Social Media During a Crisis: Amplifying Information and Finding Truth


The impact of social media on mainstream news and offline media is never more prevalent than at a time of crisis. This is regardless of whether social platforms, like Facebook or Twitter, are responsible for spreading the truth, or a misinformed version of such.

According to an article from Mashable, the offline news media are not able to keep up with the pace of Twitter. This assertion follows the Boston Marathon bombings on Monday 15 April, when Twitter was littered with updates on the situation as it was unfolding. All new information, whether accurate or not, appeared on Twitter almost instantly.

Another example of social-news-spreading is the West Texas fertiliser plant explosion, which happened just a few days later on Thursday 18 April. This event saw a particular video circulated around the world by many, including major news corporations like CNN and the BBC. This video was a 55-second, mobile clip uploaded to YouTube by Derrick Hurtt, a local resident who was driving past with his daughter at the time of the blast.

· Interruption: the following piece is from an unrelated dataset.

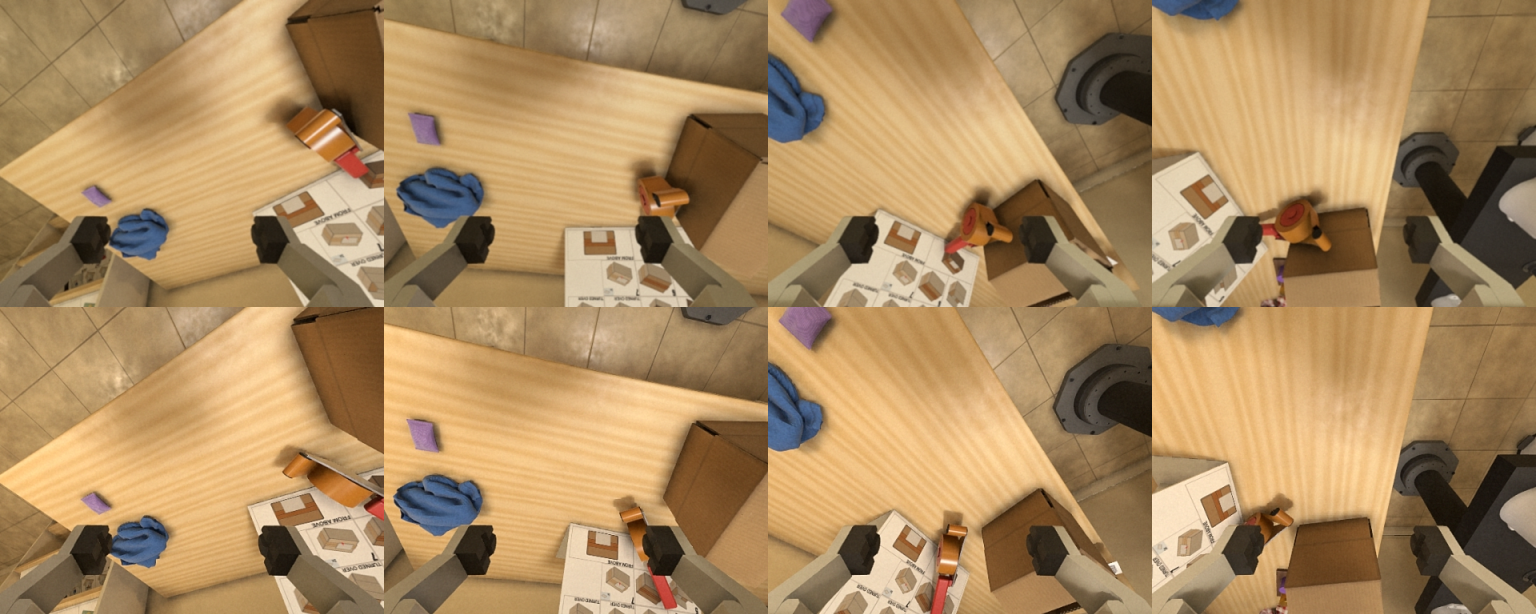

This indicates that audiences are no longer simply passive absorbers of news, and can instead shape how it’s delivered.

Immediacy and access prevail

Conversations and content sharing on social platforms happens regardless of the attempted control of traditional, mainstream media. Boston-bombings

In the immediate aftermath of the before-mentioned Boston bombings, Boston Police Department were quick to enter conversations online, listening and encouraging users to share their amateur video footage of what happened. They used Twitter to track and correct the misinformation that media outlets, as well as citizens, were spreading. They were able to lead and connect with the community, whilst reducing fear.

Crowdsourcing content

In the hours and days following the Boston incident, the FBI encouraged crowdsourcing efforts when it looked to the online community for help in its investigation. Users of Reddit set up a subreddit dedicated to finding the bombing suspects. While this kind of speculation can be dangerous and personal views unaccountable, it was easy for users to contribute and provide information.

Journalists now rely so heavily on user generated content (UGC) that services like Scoopshot have been developed. Scoopshot is a crowdsourcing app that allows media companies to request photos and videos from users, related to a particular news item or subject, then reward them for such.

Finding quality in user generated content (UGC)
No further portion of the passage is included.